Objectives: To examine the outcomes (ie, costs, hospitalizations, and mortality) associated with a Hospital-in-Home (HIH) program implemented in 2010 by the Veterans Affairs (VA) Pacific Islands Healthcare System in Honolulu, Hawaii.
Study design: Retrospective cohort study.
Methods: We obtained medical information for veterans who were enrolled in the HIH program in Honolulu, Hawaii, between 2010 and 2013. For purposes of comparison, we also gathered VA data to identify a cohort of hospitalized veterans in Honolulu who were eligible for, but not enrolled in, the HIH program. Using VA administrative data, we extracted a set of individual-level variables at baseline to account for the differences between program enrollees and comparators. In total, 99 HIH program enrollees and 322 unenrolled veterans were included. We identified 3 sets of outcome variables: total costs of care related to the index event (ie, HIH services for enrollees and hospitalizations for comparators), hospitalizations, and mortality after discharge from the index event. We used a propensity score-matching approach to examine the difference in related outcomes between enrollees and comparators.

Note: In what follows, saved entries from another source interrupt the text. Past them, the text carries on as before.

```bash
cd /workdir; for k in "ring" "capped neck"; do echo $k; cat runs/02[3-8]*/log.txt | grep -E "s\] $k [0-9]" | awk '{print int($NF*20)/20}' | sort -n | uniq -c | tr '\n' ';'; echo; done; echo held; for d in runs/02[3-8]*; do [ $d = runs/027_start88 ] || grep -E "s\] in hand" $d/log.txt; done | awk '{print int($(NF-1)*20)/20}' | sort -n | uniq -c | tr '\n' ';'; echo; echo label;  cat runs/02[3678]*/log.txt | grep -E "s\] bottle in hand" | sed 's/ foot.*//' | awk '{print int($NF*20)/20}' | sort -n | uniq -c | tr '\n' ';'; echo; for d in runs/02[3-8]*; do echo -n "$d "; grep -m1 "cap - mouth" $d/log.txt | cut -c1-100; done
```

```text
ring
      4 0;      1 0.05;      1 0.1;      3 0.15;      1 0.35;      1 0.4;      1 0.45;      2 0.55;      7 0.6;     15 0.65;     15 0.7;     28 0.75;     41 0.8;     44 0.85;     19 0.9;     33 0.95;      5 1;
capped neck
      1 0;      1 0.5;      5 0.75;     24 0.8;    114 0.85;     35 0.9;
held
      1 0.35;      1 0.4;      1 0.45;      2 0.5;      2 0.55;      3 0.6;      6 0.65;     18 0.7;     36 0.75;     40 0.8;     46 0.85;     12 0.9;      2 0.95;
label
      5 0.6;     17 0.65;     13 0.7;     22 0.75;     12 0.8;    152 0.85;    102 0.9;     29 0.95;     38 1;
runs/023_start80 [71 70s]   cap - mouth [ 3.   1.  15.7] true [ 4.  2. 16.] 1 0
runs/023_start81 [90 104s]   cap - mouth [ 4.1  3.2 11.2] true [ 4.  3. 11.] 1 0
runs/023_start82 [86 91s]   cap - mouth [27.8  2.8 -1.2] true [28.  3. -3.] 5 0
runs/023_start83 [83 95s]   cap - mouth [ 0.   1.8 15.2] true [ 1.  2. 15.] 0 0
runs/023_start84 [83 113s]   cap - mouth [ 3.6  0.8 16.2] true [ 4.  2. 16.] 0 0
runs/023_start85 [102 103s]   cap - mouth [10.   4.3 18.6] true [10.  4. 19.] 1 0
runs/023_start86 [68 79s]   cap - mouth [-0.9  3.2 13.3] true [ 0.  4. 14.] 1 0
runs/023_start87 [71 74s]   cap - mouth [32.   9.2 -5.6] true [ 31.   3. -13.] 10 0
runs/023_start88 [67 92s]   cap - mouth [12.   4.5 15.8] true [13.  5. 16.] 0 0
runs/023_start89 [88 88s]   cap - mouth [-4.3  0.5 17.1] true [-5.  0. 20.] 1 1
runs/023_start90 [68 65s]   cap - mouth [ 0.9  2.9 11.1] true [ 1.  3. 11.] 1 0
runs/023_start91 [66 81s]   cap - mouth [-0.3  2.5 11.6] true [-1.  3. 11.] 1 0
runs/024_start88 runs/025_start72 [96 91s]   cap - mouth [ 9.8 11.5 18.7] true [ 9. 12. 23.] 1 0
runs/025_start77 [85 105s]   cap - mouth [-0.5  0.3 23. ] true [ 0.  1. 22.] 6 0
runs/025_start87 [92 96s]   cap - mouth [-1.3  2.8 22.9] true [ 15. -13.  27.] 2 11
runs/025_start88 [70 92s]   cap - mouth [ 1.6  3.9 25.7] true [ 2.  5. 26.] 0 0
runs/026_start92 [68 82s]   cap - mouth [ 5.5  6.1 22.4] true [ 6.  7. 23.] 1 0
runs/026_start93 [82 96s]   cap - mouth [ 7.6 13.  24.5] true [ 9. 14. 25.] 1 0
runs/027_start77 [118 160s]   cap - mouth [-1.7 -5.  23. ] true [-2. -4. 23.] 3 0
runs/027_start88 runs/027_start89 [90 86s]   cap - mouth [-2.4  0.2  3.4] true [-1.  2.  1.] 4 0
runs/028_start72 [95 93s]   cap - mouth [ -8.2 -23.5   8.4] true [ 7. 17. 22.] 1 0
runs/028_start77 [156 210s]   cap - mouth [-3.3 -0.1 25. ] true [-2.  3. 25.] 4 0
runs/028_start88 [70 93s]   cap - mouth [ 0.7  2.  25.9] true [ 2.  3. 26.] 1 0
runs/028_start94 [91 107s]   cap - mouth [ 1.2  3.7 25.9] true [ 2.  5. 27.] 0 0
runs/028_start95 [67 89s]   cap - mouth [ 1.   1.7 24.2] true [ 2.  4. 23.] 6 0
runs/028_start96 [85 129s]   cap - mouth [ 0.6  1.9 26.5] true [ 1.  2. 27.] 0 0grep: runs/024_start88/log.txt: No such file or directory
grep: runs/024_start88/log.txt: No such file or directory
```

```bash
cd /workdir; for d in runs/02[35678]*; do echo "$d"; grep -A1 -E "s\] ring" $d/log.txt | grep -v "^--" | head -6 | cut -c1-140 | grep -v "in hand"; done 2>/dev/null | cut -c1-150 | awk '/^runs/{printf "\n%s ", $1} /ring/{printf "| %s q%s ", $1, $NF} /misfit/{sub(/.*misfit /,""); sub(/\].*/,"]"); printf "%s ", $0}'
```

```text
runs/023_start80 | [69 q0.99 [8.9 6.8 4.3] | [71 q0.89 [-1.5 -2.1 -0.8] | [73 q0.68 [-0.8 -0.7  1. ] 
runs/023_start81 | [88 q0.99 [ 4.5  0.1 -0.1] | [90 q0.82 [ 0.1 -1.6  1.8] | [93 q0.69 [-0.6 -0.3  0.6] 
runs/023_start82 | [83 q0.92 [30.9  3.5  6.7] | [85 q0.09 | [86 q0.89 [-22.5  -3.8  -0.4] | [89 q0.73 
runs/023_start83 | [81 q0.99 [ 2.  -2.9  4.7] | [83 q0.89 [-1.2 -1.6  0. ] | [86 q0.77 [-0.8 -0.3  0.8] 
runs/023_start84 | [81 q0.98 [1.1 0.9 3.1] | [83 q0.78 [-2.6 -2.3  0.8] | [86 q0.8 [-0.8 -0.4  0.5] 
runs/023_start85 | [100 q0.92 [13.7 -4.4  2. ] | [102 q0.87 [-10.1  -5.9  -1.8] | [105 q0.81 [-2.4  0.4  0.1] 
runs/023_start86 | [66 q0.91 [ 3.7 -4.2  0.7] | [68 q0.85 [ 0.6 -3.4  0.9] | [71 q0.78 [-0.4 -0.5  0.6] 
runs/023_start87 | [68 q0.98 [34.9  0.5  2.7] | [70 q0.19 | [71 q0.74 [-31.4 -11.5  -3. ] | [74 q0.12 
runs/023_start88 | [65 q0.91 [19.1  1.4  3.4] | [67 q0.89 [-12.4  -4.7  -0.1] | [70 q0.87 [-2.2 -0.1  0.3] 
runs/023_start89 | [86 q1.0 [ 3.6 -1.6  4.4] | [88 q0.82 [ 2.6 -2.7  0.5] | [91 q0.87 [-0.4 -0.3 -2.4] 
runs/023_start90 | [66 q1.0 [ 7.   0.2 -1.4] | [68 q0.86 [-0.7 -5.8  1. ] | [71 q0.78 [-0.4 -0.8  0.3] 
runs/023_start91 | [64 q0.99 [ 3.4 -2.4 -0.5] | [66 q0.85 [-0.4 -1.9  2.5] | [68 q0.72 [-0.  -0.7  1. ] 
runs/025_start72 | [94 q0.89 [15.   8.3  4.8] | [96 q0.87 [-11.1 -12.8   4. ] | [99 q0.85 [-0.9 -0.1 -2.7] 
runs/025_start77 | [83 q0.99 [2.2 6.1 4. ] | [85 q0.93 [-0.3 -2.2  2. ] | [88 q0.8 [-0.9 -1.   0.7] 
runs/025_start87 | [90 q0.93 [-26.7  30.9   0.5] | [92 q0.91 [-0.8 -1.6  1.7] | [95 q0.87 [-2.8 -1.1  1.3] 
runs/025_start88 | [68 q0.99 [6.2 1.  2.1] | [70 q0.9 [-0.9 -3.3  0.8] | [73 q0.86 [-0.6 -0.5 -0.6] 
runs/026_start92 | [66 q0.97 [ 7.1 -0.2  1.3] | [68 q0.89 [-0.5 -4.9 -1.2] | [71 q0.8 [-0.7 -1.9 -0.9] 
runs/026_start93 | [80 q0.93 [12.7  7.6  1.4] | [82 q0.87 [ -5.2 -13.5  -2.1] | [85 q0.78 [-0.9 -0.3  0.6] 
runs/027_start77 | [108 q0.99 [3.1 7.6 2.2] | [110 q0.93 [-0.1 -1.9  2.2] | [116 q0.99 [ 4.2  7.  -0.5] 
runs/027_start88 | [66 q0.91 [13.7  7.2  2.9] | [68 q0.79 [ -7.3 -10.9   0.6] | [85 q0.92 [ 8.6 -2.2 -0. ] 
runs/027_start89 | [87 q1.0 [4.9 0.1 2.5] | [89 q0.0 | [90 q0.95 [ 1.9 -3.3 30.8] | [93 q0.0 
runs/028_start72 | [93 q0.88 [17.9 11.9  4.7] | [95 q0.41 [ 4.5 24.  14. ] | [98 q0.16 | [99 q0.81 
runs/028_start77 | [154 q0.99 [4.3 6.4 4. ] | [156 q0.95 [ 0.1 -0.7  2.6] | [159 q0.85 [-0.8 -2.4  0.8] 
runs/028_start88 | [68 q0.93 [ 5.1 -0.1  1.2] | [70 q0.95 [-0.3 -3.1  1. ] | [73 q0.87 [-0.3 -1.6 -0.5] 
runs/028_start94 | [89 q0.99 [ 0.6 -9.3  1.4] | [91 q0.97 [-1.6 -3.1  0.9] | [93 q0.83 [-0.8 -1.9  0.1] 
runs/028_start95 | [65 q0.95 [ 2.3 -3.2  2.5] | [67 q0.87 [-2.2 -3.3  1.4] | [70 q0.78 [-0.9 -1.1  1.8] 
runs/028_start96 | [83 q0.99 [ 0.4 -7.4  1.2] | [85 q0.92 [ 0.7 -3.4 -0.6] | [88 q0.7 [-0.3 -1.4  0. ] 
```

Results: The average medical cost was $5150 per person for veterans receiving HIH services, and $8339 per person for veterans receiving traditional inpatient services. The difference was statistically significant (P <.01). There was no statistically significant difference in mortality or hospitalization rates after the index event.
Conclusions: This study provides evidence of the potential benefits of a model that delivers acute care in patients' homes. Considering the emergence of accountable healthcare organizations, interest in broader implementation of such programs may be worthy of investigation.